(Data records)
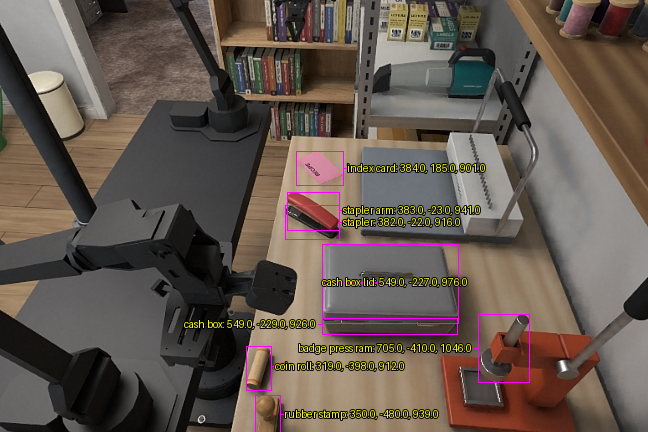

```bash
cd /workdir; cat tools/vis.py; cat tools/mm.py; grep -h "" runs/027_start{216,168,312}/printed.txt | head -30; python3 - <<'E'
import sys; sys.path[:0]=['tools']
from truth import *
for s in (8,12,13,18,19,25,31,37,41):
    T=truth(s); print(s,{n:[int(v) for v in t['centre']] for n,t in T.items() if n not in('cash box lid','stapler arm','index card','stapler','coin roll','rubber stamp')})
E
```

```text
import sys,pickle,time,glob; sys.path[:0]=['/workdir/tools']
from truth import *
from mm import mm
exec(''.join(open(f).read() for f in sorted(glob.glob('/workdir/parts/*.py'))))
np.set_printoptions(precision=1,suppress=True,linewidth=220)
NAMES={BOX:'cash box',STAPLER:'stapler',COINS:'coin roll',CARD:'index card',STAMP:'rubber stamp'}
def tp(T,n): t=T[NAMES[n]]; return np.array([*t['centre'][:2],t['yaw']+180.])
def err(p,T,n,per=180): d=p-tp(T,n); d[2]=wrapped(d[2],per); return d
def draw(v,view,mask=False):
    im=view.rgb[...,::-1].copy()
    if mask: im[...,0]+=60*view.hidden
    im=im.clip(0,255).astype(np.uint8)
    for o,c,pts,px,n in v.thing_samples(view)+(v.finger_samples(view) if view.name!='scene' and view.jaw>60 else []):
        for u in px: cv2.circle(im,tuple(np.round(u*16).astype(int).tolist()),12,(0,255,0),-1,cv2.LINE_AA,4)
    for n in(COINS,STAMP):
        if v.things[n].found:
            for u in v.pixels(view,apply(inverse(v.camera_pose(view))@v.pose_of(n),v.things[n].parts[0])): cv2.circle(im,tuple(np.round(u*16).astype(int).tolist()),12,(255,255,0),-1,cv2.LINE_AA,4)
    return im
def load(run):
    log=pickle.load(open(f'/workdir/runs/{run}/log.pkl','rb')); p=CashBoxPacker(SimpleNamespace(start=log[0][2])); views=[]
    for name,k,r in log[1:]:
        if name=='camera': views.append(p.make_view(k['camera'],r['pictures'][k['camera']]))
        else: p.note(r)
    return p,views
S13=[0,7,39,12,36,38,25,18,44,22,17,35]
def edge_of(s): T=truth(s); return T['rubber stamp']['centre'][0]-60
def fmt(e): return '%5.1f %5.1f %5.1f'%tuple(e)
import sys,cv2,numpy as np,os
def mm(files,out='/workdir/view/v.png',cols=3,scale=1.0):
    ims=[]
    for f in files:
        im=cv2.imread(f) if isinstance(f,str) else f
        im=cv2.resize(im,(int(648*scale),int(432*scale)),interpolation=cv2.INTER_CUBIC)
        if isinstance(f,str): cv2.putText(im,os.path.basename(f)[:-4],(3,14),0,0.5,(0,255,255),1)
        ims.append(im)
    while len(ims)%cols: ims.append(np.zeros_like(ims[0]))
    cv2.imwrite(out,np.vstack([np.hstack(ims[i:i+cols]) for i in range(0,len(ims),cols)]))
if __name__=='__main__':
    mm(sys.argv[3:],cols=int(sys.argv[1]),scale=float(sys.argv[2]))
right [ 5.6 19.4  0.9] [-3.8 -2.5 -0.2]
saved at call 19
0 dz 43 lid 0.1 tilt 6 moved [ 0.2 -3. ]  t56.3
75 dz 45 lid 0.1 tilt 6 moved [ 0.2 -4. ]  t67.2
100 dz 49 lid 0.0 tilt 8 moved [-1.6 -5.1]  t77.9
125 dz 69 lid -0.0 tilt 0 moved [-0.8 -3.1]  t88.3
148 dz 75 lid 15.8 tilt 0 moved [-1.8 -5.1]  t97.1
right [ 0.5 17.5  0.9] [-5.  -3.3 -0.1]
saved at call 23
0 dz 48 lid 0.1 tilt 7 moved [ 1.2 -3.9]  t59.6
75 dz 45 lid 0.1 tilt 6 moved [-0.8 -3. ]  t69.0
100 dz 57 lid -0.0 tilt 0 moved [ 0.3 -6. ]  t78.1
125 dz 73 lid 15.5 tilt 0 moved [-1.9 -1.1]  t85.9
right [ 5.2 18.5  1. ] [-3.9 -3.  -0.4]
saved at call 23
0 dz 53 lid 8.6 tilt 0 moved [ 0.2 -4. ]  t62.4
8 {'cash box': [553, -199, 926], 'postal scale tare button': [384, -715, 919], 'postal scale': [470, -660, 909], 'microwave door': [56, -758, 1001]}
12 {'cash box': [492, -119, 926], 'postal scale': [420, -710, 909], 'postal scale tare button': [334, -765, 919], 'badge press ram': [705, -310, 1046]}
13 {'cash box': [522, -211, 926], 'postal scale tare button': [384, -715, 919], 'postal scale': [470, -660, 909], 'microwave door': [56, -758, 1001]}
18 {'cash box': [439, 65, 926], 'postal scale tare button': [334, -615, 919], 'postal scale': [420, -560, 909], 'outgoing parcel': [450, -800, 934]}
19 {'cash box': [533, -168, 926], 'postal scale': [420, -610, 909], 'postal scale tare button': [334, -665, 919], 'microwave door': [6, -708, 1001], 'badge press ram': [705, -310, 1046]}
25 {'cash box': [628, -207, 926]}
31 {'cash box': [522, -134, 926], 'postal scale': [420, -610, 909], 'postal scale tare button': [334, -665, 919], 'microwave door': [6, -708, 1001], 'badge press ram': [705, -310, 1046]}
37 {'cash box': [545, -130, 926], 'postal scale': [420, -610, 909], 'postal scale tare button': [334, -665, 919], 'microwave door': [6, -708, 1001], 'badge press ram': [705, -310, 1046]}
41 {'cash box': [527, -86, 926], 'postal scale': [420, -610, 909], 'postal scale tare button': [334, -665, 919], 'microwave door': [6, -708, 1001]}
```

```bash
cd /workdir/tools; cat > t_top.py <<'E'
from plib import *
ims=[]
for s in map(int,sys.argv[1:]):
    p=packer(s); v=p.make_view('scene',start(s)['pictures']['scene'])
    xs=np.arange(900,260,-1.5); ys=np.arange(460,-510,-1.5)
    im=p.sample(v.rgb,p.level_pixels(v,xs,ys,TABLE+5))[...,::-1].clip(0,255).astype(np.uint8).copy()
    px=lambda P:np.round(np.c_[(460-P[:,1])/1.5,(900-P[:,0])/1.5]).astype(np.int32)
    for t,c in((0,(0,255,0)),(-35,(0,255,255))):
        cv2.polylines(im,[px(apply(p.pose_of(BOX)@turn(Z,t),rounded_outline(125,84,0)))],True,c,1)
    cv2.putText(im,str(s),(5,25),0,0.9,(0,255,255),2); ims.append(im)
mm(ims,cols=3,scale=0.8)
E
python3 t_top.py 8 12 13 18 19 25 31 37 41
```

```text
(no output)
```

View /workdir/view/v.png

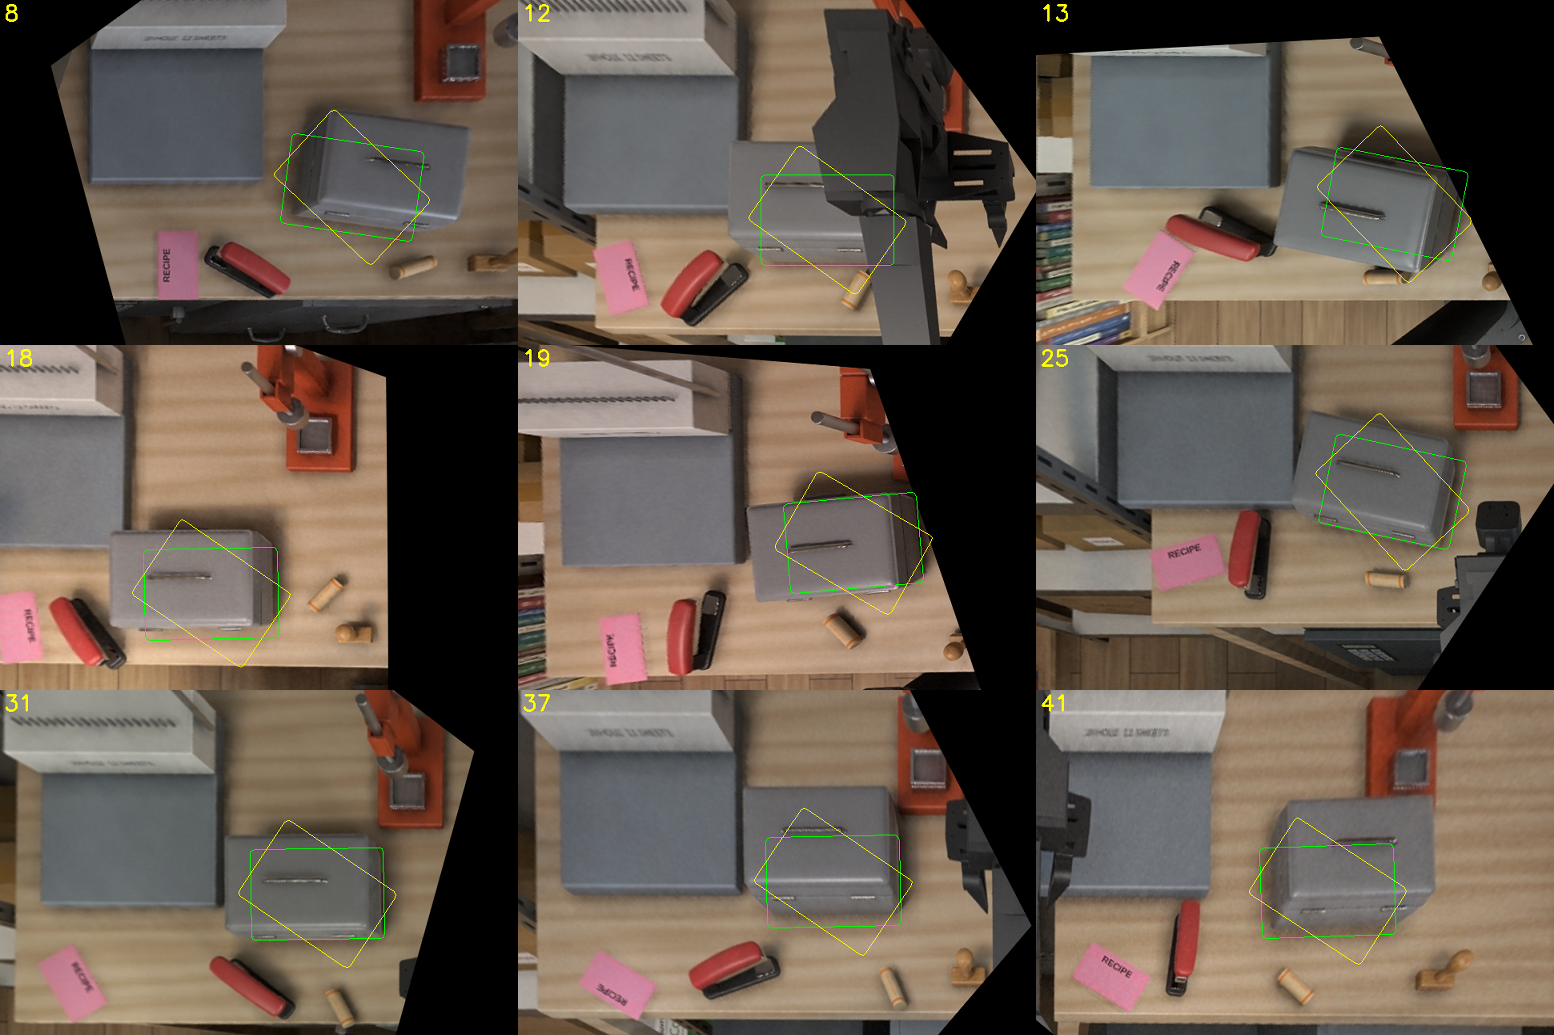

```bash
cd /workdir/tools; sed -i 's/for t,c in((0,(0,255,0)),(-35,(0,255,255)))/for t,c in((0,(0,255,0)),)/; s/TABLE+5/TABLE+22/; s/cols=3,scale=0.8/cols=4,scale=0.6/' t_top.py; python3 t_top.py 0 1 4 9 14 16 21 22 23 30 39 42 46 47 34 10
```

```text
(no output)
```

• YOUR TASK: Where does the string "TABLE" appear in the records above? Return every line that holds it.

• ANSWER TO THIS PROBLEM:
    im=p.sample(v.rgb,p.level_pixels(v,xs,ys,TABLE+5))[...,::-1].clip(0,255).astype(np.uint8).copy()
cd /workdir/tools; sed -i 's/for t,c in((0,(0,255,0)),(-35,(0,255,255)))/for t,c in((0,(0,255,0)),)/; s/TABLE+5/TABLE+22/; s/cols=3,scale=0.8/cols=4,scale=0.6/' t_top.py; python3 t_top.py 0 1 4 9 14 16 21 22 23 30 39 42 46 47 34 10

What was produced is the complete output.